In the area of animation, the Czech Republic produces one or two animated feature length film yearly, along with short films and several TV series episodes. Last year, the audience mostly enjoyed Hurvínek a kouzelné muzeum (Hurvínek and a Magical Museum). Though it came to the 22nd place in the Czech Republic, seen by 187 thousand, it became a successful export item currently sold to the 90 countries around the world. The film was not produced as a typical Czech movie, it was partly created in European studios and on a European budget. The formal quality of the production is one of the factors of its commercial success.
Despite the efforts of the State Cinematography Fund, the Czech animated films production is troubled by a long-termed underfunding. Based on the research conducted last year, the budget levels of the animated film production make up 11% of the European average. The fragmentation of the original production capacities, the collapse of domestic market due to the transition from the analogue to the digital transmission and more or less pirate distribution led to the slide into what can be called “garage” conditions. Pat and Mat (Pat a Mat) is the Czech most successful animated series. The new episodes are being made in parallel both in Czech Republic and in China. Over the years of “fasting”, the production capacities became depleted and insufficient.
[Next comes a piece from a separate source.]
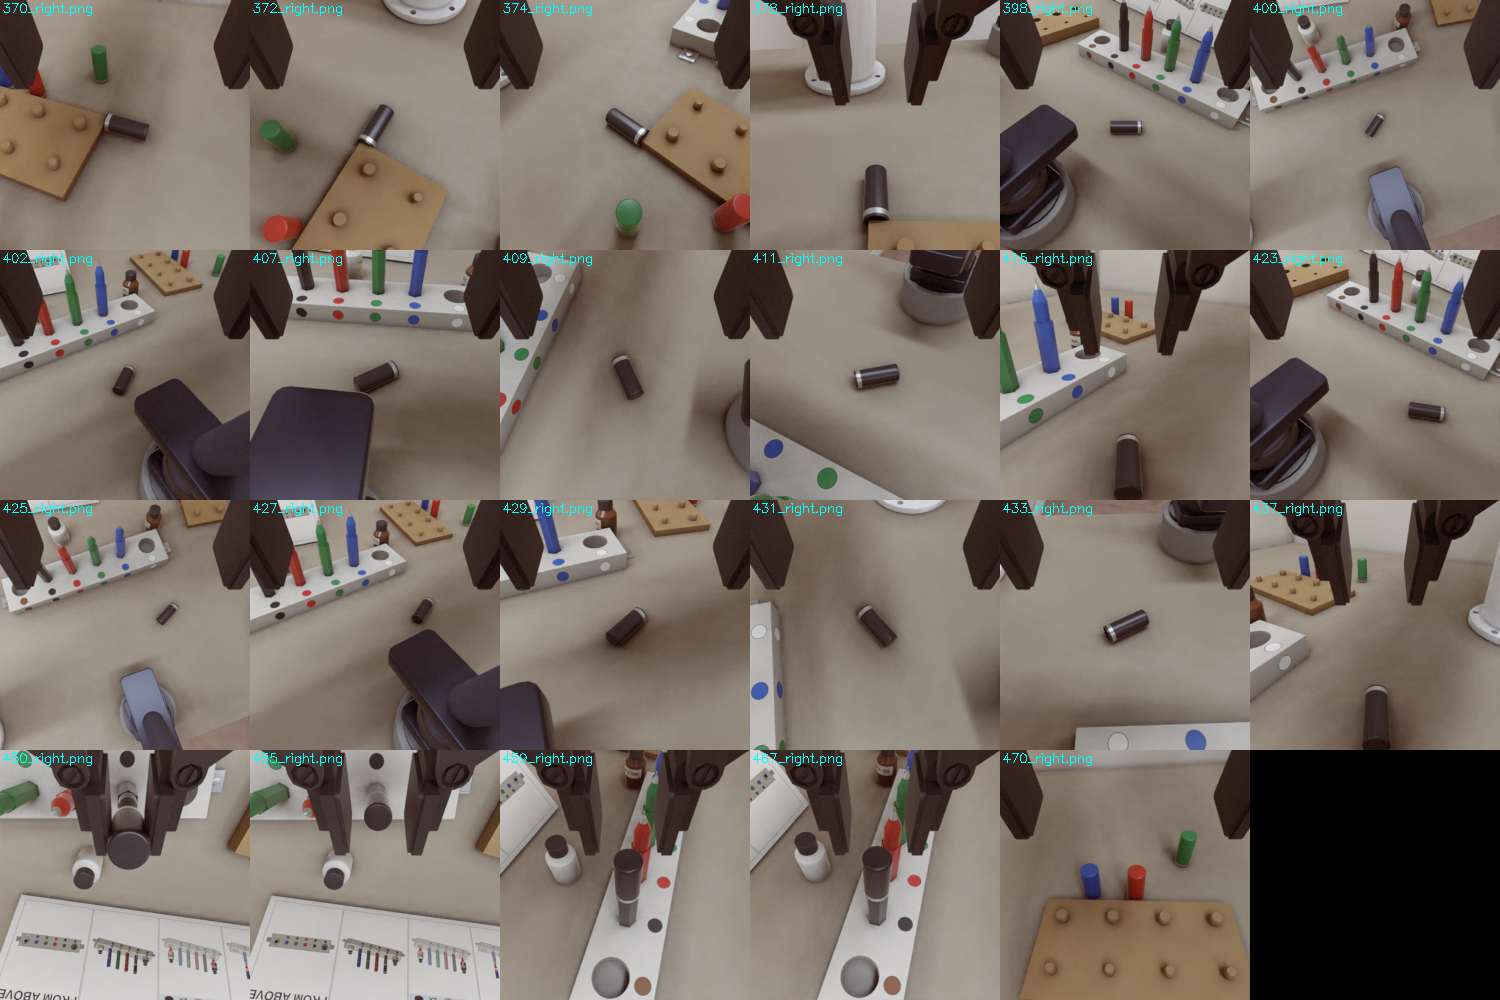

2017 from Perspective of Documentary Film Producers
The Czech documentaries successful crusade to the festivals around the world continued. When the War Comes (Až přijde válka), produced by Radovan Síbrt, premiered at Berlinale. Three Czech documentaries were introduced at a prestigious international documentary film festival IDFA in Amsterdam. Two of those were shown in the competition sections: The Russian Job (Švéd v žigulíku), produced by Martin Juza, and Nothing like before (NIc jako dřív), produced by Martin Hrubý and Pavla Kubečková. The World according to Daliborek (Svět podle Daliborka) produced by Vít Klusák and Filip Remunda, was presented along with the classics of the world film in the prestigious section Masters.